The airline reported adjusted fourth-quarter earnings of $0.43 per share, beating the $0.11 expected by Wall Street analysts polled by FactSet. Its Q4 passenger revenue climbed 2% to $3.25 billion.

For the current quarter, Alaska guided for a 1% to 2% increase in capacity and an adjusted loss of $1.50 to $0.50 per share, compared to the $0.77 loss per share expected by analysts.
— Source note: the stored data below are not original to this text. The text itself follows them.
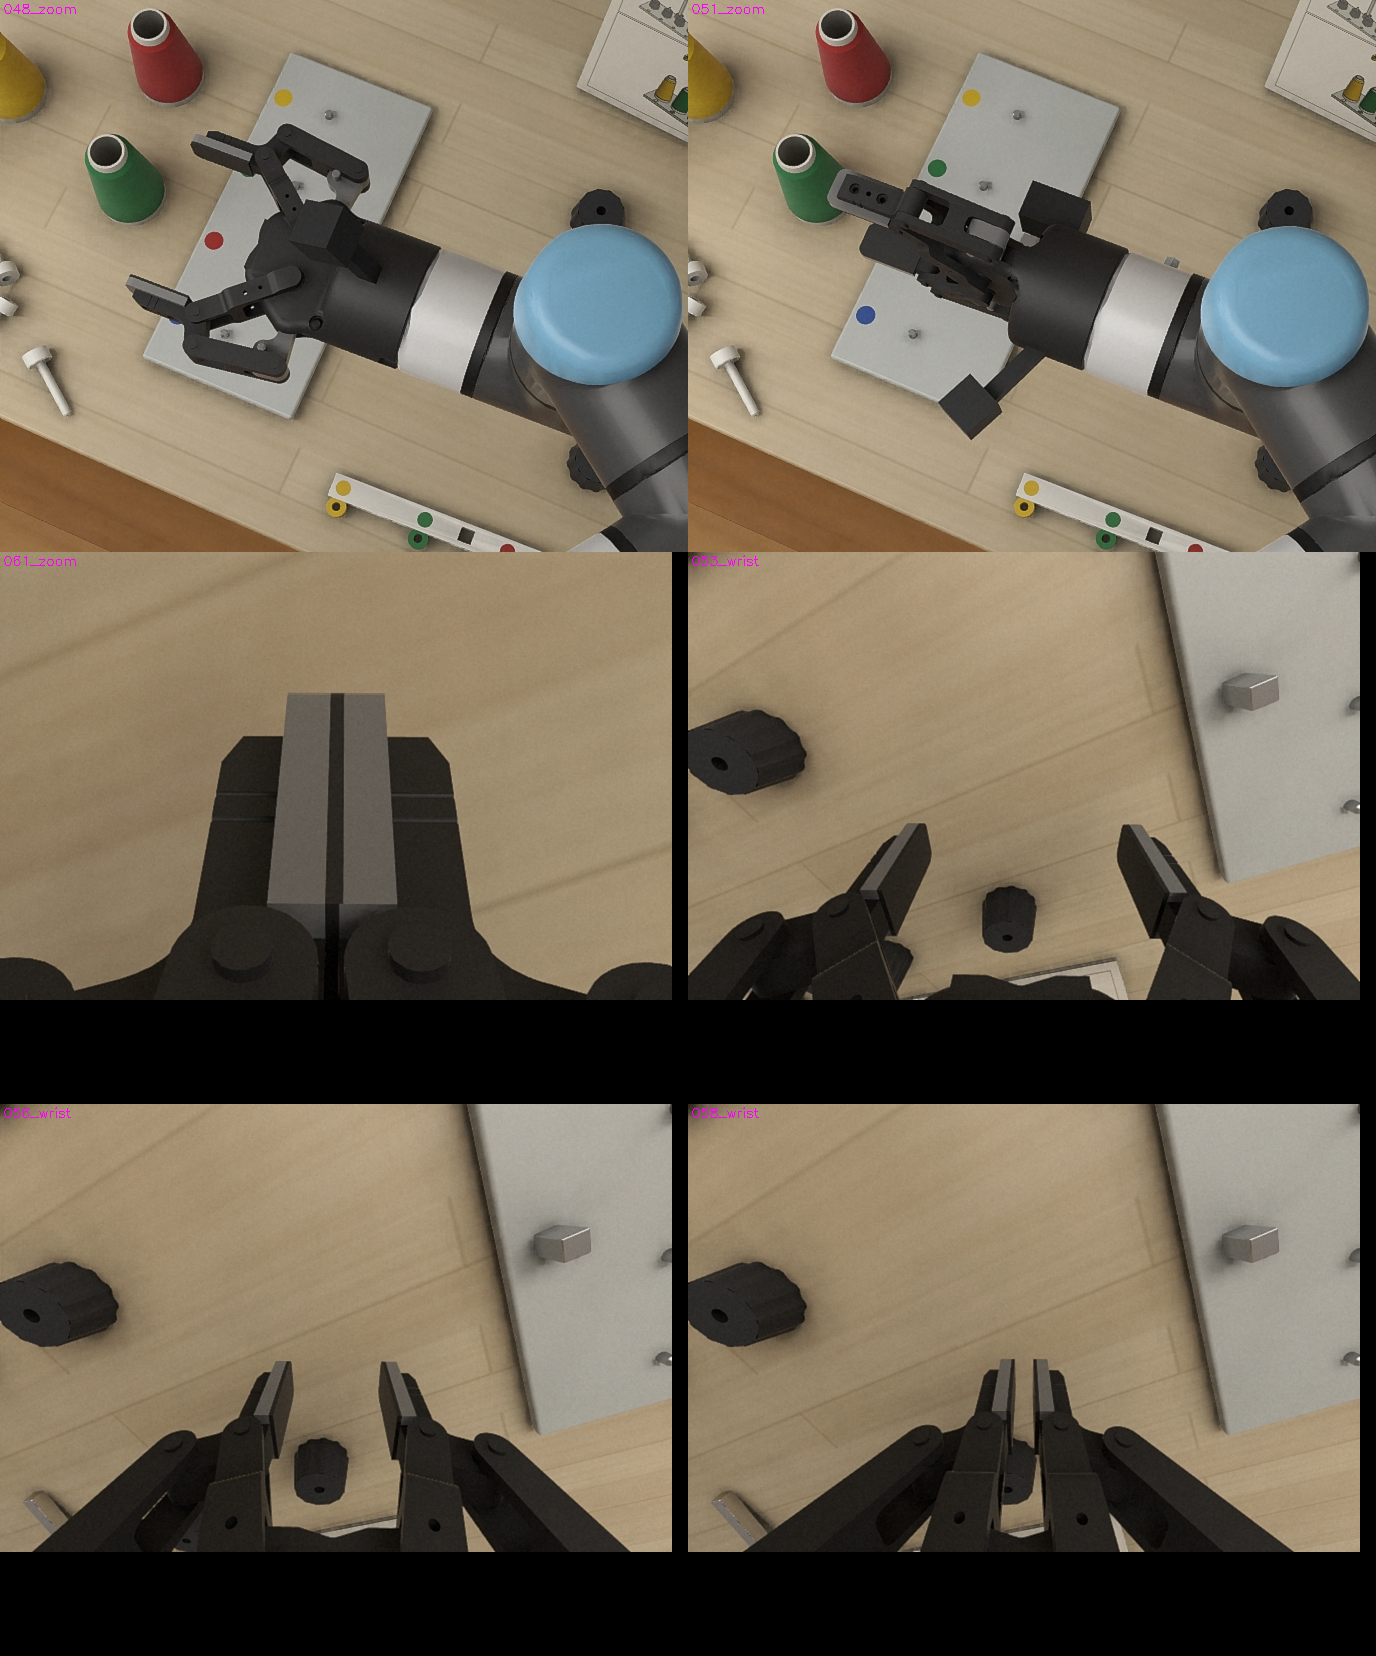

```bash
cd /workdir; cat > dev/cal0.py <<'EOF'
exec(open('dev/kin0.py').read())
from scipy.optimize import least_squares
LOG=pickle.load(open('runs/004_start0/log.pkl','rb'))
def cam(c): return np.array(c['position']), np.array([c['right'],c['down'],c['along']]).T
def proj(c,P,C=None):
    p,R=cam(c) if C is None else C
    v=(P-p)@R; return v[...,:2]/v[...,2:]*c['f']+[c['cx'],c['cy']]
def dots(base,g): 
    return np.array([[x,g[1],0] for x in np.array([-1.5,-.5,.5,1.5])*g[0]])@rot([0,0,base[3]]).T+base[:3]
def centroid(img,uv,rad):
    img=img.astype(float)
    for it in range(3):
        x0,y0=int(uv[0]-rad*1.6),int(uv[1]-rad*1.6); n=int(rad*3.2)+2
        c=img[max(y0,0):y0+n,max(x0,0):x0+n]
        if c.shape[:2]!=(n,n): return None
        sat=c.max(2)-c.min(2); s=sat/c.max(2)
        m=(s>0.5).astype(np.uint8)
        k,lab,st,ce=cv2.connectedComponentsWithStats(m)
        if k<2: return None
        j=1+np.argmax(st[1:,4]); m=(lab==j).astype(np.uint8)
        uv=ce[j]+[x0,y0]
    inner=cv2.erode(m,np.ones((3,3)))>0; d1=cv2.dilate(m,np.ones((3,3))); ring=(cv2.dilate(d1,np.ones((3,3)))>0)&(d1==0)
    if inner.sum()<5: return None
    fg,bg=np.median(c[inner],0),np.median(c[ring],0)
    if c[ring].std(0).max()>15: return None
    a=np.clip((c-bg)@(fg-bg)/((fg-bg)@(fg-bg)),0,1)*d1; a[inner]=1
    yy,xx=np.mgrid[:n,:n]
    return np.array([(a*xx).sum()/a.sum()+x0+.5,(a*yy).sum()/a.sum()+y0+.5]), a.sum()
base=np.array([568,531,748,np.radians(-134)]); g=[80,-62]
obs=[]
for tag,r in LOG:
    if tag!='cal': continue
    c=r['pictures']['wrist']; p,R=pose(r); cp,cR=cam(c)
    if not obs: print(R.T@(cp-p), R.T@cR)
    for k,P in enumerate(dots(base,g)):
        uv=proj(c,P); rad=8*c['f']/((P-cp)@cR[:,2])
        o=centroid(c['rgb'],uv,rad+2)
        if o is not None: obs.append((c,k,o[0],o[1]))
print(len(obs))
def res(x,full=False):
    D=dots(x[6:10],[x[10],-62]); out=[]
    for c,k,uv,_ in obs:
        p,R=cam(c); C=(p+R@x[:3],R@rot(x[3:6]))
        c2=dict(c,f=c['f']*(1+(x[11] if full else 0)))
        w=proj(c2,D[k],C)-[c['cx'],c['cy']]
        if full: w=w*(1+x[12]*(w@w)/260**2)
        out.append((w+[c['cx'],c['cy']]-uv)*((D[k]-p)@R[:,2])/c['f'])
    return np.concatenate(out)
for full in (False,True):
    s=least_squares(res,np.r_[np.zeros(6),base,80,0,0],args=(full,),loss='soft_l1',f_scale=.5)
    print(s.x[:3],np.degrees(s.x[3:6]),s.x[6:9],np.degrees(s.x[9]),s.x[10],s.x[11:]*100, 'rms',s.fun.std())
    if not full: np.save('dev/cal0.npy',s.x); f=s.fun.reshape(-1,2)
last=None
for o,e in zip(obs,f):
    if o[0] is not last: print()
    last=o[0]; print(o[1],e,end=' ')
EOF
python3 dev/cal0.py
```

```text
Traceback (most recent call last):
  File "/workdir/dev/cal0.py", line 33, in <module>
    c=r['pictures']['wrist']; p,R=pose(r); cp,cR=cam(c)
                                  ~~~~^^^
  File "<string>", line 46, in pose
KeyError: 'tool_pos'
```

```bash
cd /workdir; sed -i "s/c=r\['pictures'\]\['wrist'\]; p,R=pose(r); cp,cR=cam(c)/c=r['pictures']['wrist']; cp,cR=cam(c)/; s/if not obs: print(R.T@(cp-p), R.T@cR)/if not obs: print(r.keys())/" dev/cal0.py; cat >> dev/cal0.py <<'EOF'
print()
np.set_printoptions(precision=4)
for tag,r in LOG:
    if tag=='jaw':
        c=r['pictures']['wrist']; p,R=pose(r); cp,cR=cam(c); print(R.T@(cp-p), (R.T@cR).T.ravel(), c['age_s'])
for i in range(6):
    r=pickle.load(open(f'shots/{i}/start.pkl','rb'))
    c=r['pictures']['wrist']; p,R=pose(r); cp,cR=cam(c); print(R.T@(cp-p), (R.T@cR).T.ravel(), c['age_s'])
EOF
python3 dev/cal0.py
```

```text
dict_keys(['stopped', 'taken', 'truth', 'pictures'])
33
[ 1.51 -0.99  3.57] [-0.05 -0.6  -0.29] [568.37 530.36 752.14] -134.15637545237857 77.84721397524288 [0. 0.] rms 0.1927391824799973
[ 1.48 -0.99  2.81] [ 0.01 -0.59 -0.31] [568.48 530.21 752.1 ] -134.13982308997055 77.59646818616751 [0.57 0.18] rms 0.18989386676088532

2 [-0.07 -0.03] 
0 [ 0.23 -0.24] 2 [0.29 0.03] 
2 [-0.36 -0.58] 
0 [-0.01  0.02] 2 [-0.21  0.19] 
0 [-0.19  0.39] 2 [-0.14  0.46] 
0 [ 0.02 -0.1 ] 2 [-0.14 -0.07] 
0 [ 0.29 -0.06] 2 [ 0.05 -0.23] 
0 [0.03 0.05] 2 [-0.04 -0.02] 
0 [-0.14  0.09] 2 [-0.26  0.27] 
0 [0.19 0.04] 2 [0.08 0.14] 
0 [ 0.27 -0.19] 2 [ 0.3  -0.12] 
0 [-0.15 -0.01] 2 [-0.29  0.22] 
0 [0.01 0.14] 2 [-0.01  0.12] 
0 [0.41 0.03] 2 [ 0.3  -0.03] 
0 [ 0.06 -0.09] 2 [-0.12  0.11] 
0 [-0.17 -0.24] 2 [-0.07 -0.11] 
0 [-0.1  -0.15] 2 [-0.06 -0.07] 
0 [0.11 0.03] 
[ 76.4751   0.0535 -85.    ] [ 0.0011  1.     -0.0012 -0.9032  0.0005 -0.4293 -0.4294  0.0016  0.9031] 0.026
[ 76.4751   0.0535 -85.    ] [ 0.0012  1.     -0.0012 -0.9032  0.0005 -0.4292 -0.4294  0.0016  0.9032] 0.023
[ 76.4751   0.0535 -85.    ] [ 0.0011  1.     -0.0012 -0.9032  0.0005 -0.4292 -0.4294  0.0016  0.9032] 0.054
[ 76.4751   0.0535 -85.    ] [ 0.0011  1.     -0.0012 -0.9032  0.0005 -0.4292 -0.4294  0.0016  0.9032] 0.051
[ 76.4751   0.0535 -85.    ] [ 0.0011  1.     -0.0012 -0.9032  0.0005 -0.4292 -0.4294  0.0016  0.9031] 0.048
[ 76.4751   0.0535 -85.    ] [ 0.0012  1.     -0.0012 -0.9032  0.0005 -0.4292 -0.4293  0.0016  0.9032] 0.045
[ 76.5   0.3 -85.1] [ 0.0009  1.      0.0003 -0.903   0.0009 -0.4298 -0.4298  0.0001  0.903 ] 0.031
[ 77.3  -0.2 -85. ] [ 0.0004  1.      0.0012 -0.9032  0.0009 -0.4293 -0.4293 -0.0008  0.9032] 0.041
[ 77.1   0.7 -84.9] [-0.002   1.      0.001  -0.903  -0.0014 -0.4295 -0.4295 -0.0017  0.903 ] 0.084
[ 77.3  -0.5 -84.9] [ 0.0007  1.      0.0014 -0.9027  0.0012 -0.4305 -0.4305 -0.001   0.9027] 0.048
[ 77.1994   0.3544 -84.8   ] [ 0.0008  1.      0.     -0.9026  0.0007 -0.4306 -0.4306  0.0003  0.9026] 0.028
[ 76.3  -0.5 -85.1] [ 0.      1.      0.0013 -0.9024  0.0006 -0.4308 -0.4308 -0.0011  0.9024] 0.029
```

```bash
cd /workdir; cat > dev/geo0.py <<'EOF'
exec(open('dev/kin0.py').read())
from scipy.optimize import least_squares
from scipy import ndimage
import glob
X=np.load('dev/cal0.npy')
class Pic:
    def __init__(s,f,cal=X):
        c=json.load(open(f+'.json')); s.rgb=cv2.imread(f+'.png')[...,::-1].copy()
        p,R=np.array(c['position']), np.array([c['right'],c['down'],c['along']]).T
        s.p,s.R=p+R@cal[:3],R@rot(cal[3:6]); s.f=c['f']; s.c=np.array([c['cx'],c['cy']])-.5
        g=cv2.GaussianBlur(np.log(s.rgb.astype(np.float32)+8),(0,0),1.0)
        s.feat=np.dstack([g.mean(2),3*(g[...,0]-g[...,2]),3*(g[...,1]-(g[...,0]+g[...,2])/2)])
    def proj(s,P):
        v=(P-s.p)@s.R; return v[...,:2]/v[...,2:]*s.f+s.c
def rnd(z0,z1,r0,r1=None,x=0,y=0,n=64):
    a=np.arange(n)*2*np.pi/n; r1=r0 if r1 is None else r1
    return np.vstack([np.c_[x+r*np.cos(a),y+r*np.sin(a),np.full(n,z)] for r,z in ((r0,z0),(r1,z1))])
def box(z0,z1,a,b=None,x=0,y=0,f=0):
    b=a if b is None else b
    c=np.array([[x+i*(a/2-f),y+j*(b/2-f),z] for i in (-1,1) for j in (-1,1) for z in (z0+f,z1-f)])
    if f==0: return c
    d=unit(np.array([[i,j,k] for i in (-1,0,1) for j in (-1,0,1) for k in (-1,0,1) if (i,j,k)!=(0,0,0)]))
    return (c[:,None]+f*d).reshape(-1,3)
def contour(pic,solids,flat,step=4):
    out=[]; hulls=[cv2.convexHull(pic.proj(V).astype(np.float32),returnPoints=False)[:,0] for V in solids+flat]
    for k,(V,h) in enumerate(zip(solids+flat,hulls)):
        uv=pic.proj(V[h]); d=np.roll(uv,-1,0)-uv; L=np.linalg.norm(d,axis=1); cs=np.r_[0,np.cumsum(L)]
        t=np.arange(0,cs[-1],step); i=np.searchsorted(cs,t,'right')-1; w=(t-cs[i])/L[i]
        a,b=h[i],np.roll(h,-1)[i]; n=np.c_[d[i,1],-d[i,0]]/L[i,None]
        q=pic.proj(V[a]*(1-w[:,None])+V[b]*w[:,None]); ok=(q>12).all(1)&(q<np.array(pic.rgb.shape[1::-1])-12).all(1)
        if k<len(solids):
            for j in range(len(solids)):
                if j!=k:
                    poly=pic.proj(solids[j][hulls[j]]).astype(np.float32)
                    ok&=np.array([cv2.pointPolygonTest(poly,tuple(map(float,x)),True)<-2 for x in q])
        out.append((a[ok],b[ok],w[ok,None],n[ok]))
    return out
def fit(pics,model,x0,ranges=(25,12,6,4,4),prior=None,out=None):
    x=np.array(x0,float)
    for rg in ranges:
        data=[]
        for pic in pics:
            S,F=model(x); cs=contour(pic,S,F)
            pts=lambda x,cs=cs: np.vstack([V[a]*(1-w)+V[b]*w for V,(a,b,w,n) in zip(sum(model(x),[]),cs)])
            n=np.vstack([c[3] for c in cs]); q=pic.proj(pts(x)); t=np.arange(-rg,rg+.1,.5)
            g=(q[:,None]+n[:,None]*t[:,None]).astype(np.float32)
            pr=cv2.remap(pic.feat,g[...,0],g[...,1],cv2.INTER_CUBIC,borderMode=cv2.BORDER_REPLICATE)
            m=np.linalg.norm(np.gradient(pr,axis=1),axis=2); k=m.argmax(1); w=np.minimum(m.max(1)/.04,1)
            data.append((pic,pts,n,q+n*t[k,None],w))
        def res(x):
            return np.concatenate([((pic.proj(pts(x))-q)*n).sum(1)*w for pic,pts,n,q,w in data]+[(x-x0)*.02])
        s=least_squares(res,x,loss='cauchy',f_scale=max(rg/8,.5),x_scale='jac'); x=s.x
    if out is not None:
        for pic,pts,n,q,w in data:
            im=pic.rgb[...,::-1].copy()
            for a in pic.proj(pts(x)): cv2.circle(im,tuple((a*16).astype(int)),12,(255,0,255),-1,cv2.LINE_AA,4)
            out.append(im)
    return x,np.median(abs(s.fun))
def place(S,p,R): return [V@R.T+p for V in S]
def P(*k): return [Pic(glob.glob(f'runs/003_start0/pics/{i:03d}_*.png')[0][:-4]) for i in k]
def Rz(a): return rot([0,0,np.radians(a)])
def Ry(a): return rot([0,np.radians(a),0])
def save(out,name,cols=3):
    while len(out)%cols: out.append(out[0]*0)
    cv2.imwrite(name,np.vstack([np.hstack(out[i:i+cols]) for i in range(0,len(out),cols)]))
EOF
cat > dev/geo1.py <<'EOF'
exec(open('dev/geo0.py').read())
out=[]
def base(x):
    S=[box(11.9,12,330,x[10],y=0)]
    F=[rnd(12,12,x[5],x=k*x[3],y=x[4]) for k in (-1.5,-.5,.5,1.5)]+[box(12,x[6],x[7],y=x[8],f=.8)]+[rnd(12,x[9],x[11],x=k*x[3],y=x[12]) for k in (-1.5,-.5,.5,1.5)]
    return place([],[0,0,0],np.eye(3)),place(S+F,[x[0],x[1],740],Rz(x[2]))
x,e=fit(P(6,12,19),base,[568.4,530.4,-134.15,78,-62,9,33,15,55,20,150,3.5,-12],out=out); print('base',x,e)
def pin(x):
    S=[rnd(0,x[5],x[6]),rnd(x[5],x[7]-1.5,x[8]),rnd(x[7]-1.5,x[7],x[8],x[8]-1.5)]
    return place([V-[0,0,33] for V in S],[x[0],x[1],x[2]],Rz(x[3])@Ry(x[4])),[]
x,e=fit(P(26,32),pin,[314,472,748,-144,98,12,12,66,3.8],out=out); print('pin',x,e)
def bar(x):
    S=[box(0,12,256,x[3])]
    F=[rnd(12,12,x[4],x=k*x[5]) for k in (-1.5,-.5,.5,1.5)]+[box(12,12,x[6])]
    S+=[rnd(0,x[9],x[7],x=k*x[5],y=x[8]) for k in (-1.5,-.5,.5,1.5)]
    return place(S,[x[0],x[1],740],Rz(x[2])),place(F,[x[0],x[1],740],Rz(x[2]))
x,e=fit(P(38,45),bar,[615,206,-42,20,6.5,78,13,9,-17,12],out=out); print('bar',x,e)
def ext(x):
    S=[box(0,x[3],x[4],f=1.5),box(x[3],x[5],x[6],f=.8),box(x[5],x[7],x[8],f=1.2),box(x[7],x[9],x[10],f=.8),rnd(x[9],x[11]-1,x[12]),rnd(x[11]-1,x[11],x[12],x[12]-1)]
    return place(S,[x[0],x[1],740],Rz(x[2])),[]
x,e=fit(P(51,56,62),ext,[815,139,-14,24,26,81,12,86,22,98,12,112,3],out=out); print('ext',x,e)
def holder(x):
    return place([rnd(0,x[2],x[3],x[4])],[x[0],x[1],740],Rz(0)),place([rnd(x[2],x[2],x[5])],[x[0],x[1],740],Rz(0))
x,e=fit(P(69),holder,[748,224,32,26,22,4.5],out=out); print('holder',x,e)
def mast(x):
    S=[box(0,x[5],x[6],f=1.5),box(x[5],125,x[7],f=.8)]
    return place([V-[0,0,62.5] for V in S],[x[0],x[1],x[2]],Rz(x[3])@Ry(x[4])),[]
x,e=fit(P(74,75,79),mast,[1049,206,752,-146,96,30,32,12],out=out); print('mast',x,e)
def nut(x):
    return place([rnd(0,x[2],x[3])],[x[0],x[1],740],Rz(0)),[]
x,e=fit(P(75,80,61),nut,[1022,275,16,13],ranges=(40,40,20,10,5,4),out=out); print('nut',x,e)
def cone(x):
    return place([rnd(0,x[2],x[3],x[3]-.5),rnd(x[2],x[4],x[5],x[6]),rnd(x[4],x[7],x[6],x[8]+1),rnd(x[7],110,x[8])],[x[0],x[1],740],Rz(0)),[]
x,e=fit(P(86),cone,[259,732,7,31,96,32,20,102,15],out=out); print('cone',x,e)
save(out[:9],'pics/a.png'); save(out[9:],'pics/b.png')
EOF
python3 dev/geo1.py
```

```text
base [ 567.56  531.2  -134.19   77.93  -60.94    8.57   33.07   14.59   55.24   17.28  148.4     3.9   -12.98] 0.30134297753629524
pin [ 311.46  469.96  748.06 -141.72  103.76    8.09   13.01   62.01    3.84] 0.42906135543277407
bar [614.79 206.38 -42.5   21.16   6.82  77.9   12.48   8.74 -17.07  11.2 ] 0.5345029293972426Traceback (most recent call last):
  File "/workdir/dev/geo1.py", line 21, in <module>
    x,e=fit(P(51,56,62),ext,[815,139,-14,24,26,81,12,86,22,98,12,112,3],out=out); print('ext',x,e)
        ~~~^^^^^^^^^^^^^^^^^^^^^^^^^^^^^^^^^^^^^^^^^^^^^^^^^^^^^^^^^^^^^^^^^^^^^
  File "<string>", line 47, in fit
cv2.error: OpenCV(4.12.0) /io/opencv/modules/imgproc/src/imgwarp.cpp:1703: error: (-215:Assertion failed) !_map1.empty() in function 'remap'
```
The airline forecast full-year earnings of between $3.50 and $6.50 per share for 2026. The $5 midpoint falls short of analyst estimates of $5.52 per share.

“To hit the higher end of our guidance range we would require sustained macroeconomic recovery in 2026, at or improving on trends seen in the first three weeks of the year, and for fuel prices to stabilize,” the company said in its report.

Earlier this month, the carrier placed its largest-ever plane order, securing 110 Boeing jets to support its international growth ambitions. It plans to add flights to Rome, London, and Iceland this summer, and has said it will boost its premium seat offerings this year — in line with a wider trend of travel trends reflecting a “K-shaped economy.”